At least in this instance a quote was included by Michael Musante, the government relations director for FOCUS, indicating that this school has exited the program.  But impossible to locate would be a mention of the high caliber institutions that accept students receiving Opportunity Scholarship Program scholarships such as Archbishop Carroll High School, Georgetown Day School, Georgetown Visitation Preparatory School, Gonzaga College High School, Jewish Primary Day School of the Nation’s Capital, National Cathedral School, National Presbyterian School, Sidwell Friends School, and St. Albans School.

A few years ago I had the pleasure of visiting a small Catholic school located on Capitol Hill.  St. Peters enrolls Pre-Kindergarten through eighth grade students and was awarded the National Blue Ribbon in 2013 by the U.S. Department of Education.  To qualify as a Blue Ribbon School, standardized test scores in reading and in math must be among the top 15 percent nationally.  St. Peters accepts about 10 OSP scholars a year.

Moreover, it appears that the Post’s Emma Brown has been on a mission to discredit any move by President Trump or U.S. Education Secretary Betsy DeVos when it comes to education.  Here’s a portion of one of her news stories today that talks about the President’s budgetary proposal to end funding of the 21st Century Community Centers:

“The proposal is one cut among many in a budget that would slash federal education spending by $9 billion, or 13.5 percent, in 2018. Trump aims to eliminate billions for teacher training and scale back or end several programs that help low-income students prepare and pay for college.”

But not once, at anytime, will readers be told that there is nothing in the U.S. Constitution that permits Congress to allocate one dime toward public education.

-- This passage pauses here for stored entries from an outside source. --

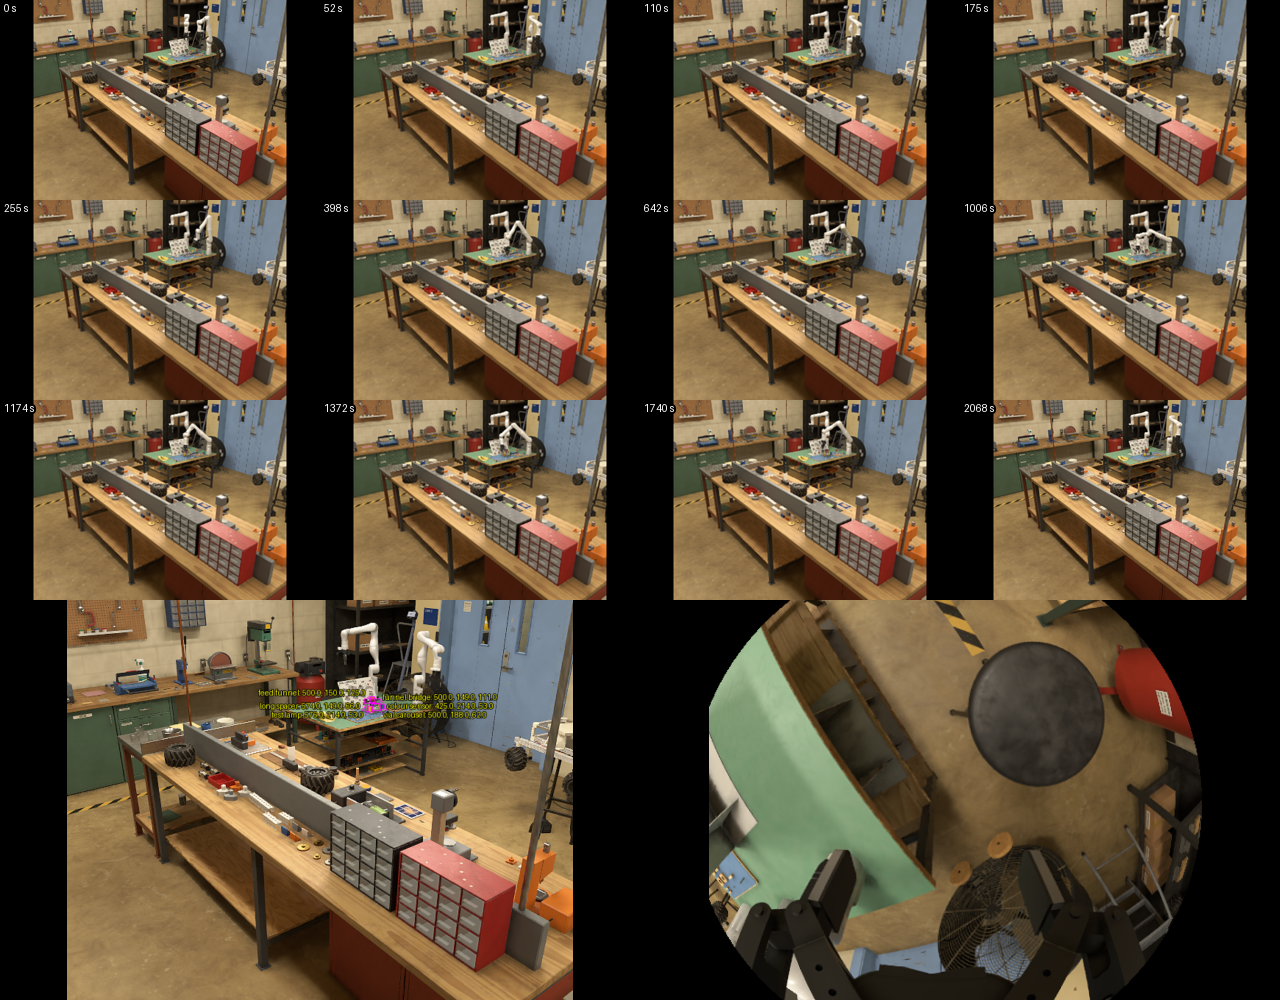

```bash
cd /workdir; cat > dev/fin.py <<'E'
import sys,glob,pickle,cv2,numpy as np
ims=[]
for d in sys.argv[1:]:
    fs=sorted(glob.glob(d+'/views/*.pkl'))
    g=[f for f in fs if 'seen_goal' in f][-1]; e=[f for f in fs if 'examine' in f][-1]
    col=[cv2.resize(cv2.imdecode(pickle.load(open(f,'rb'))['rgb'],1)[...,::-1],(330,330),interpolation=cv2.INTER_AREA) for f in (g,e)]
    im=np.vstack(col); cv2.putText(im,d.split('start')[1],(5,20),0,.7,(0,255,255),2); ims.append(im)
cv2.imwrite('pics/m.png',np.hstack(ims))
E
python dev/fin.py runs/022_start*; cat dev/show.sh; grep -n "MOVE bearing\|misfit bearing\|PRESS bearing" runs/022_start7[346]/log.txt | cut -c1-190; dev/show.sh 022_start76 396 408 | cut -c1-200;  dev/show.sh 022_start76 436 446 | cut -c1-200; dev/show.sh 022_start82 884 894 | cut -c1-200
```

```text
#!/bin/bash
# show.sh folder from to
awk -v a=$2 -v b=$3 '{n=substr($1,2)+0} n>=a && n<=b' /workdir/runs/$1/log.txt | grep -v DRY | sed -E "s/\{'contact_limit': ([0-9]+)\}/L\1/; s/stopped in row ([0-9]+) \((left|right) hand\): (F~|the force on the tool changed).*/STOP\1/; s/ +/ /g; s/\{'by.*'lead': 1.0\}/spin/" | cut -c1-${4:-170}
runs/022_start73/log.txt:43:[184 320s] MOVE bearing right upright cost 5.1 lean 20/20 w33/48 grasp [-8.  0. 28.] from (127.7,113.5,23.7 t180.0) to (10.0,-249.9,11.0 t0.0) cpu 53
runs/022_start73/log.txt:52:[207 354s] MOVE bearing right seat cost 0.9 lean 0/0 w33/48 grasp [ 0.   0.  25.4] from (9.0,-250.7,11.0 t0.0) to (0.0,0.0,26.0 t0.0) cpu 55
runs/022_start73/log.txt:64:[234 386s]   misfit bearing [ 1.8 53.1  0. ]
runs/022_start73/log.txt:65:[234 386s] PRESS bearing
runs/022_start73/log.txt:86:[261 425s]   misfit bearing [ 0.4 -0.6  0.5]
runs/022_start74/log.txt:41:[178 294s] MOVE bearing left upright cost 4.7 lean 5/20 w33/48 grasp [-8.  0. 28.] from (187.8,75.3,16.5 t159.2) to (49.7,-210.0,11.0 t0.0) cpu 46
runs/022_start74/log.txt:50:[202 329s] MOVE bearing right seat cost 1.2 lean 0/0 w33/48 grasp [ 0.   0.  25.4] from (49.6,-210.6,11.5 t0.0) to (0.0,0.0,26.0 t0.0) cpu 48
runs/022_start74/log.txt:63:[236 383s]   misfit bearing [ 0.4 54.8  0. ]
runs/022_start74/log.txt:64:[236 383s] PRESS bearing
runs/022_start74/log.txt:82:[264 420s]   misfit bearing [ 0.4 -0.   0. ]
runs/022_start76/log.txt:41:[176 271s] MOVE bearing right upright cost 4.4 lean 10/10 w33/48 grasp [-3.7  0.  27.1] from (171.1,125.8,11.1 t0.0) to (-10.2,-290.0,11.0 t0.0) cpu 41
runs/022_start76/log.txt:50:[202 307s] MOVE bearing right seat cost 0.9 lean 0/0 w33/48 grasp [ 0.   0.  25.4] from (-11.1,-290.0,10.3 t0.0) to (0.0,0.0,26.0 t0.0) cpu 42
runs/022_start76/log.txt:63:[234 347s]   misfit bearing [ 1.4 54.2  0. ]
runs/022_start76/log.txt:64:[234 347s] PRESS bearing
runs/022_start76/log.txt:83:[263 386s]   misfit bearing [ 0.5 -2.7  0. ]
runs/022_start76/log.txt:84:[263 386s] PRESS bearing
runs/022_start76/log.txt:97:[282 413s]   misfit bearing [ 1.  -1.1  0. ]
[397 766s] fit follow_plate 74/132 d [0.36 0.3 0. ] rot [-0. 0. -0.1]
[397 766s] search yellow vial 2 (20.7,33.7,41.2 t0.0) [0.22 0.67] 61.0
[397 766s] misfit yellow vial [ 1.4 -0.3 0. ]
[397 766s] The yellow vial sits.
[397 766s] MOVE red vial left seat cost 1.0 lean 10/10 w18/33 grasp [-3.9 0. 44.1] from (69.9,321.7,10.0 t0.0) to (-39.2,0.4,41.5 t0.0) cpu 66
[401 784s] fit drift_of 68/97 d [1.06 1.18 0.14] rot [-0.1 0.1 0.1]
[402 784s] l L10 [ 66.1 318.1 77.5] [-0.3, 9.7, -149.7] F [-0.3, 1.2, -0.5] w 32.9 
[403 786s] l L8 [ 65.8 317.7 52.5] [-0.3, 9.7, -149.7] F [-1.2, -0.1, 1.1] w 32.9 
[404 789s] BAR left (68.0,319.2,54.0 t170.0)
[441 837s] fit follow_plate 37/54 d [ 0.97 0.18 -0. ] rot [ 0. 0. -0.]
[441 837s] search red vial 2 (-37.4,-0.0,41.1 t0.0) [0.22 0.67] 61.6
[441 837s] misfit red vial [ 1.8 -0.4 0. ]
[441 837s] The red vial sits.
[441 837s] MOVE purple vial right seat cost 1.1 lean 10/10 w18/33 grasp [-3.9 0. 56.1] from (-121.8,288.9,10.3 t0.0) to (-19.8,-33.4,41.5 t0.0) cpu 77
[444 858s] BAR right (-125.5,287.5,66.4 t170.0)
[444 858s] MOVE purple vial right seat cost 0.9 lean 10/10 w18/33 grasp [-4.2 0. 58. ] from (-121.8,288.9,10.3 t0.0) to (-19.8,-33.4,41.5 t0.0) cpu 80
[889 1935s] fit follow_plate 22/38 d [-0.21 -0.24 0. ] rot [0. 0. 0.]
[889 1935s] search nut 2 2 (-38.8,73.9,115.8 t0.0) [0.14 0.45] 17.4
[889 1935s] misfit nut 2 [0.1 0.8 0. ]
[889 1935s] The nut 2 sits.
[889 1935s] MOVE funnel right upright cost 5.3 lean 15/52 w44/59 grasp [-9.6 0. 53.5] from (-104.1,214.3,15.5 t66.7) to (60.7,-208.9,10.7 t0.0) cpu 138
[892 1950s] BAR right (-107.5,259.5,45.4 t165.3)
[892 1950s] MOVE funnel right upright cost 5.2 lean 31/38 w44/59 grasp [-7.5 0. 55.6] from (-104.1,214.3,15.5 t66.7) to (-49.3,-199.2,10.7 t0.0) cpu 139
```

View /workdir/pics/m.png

Here’s more from the same article:

“Trump’s push for choice is also likely to face political headwinds: Democrats almost uniformly oppose vouchers. So do some Republicans. And the president’s proposal to allow $1 billion in federal funds to follow poor children to the public schools of their choice — while thin on details — sounds a lot like a proposal that failed to pass the GOP-led Senate in 2015.”

In the District of Columbia, over 41,000 children, 46 percent of all kids attending public schools, are exercising their privilege to utilize school choice by attending a charter school.  There are an estimated 22,000 more on wait lists to get in.  Ms. Brown may be philosophically opposed to a marketplace in education, or she may want to return to a simpler time when everyone just went to their neighborhood school.  However, school choice is here to stay.  Fortunately for America’s children, especially those that live in poverty, the rest of the country may finally get to experience what D.C. has enjoyed for over two decades.

Spike in applications to open new D.C. charter schools

Yesterday, the D.C. Public Charter School Board announced that it has accepted applications for eight new schools to open in the 2018-to-2019 term.  It has been many years since the board has received this many requests at one time.  For example,  during the last cycle one request was received.  As stated by the board’s press release, the applications include “two elementary schools, two middle schools, a high school, two adult schools and a hybrid high school and adult school.”  One interesting note is that the paperwork proposing the creation of the Adult Career Technical Education PCS lists former D.C. School Board Chairman Robert Bobb as a board member.

The PCSB is holding a public hearing for these applications on April 24th and will vote on them May 22nd.  The board’s Parent and Alumni Leadership Council is hosting a Town Hall to review them on April 11th at 6 p.m.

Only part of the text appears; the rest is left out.